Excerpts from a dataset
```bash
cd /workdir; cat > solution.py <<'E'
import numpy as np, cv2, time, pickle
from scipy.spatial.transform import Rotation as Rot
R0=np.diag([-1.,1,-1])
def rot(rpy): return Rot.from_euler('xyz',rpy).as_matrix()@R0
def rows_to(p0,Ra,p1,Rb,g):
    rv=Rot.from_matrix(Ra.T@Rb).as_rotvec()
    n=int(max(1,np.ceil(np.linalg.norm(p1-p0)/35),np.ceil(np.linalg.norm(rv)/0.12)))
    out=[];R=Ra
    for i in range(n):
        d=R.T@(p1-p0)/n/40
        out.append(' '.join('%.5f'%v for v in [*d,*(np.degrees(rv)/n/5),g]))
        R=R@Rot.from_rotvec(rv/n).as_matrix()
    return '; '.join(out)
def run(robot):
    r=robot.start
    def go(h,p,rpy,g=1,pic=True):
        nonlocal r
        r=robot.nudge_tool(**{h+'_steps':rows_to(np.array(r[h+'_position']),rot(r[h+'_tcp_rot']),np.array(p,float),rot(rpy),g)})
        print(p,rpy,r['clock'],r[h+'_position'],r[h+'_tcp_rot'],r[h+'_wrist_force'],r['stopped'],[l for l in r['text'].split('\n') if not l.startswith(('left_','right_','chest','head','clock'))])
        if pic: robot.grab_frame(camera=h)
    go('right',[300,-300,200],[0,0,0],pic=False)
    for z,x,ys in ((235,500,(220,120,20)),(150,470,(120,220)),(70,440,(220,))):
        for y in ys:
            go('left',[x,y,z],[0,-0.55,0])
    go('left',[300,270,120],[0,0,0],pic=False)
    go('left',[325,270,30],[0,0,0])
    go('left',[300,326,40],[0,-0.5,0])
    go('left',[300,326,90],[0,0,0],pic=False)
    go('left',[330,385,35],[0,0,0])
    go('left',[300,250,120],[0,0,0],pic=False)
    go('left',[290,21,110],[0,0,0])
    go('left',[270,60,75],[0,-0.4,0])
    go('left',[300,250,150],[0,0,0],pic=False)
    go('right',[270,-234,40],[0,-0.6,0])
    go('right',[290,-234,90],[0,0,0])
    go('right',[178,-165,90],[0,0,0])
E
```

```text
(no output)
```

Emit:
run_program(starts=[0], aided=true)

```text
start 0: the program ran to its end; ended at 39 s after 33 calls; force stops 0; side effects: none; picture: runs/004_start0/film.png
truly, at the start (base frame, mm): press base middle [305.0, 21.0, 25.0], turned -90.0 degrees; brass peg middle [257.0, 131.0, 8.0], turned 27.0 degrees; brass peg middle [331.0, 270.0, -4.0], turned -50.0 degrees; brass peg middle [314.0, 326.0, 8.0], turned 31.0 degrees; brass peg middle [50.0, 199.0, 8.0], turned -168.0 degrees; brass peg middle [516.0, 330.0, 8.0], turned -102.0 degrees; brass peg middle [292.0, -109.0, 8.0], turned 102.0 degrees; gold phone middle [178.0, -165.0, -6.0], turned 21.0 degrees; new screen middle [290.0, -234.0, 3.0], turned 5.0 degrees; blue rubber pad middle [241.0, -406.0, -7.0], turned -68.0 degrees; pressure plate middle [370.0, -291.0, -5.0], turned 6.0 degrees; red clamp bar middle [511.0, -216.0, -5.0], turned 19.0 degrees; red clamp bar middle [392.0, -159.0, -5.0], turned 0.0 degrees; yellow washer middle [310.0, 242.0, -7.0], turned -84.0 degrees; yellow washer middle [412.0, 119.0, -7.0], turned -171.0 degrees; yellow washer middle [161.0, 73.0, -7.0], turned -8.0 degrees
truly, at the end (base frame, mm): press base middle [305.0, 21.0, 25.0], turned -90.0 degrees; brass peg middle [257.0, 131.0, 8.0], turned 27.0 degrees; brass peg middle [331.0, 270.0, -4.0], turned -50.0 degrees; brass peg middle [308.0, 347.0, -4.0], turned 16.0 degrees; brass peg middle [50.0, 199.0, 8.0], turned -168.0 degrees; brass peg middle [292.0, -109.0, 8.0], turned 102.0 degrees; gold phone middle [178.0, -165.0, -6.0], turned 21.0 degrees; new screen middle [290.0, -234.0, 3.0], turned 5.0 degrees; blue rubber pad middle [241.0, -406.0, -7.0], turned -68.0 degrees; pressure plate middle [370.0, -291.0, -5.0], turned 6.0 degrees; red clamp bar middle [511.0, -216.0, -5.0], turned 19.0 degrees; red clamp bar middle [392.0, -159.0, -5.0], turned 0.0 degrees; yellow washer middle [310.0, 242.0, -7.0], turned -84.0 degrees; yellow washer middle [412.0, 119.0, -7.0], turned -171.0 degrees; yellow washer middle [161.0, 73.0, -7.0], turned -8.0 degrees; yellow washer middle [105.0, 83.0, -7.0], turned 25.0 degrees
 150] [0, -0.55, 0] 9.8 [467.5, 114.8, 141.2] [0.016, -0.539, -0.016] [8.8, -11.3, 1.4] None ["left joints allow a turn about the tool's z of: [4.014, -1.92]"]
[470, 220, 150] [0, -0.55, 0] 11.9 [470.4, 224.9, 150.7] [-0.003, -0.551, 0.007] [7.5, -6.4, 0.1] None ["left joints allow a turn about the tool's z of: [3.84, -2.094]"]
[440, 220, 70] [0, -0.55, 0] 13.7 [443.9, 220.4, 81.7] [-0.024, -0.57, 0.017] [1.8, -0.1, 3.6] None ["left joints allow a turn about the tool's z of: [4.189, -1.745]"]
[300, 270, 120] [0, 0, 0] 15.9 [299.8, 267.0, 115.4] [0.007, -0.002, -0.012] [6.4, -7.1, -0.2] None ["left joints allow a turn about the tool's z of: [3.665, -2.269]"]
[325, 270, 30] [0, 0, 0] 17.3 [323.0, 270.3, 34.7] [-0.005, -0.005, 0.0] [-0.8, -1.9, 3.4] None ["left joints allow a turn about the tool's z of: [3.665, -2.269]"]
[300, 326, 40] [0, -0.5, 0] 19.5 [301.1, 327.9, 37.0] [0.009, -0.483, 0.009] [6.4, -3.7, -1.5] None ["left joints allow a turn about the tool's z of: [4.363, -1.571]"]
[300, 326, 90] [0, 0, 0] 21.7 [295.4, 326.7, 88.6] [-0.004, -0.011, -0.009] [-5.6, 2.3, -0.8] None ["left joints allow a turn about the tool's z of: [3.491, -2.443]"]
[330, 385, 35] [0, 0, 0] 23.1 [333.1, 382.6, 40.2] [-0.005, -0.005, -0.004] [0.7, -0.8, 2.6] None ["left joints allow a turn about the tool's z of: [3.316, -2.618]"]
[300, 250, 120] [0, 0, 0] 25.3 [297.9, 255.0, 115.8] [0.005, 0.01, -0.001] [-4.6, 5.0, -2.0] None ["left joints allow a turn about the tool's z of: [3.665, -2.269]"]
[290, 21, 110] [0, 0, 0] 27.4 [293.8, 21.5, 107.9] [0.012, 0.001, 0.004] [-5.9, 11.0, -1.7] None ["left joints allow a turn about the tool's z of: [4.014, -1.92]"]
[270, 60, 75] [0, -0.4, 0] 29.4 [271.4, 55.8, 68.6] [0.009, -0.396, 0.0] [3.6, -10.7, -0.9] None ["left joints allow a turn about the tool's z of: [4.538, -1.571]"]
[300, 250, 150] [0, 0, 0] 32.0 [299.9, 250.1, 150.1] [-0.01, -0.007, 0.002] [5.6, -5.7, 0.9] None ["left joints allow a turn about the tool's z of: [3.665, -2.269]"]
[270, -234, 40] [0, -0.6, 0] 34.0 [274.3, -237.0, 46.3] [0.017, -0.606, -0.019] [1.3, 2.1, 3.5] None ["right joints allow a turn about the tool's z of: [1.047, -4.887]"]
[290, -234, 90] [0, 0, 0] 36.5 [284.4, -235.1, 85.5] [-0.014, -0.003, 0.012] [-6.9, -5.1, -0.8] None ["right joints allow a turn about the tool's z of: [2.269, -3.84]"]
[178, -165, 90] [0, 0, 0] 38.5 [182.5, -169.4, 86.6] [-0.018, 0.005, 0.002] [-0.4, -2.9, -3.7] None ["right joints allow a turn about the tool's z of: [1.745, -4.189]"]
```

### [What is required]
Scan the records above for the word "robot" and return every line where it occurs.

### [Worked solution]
def run(robot):
    r=robot.start
        r=robot.nudge_tool(**{h+'_steps':rows_to(np.array(r[h+'_position']),rot(r[h+'_tcp_rot']),np.array(p,float),rot(rpy),g)})
        if pic: robot.grab_frame(camera=h)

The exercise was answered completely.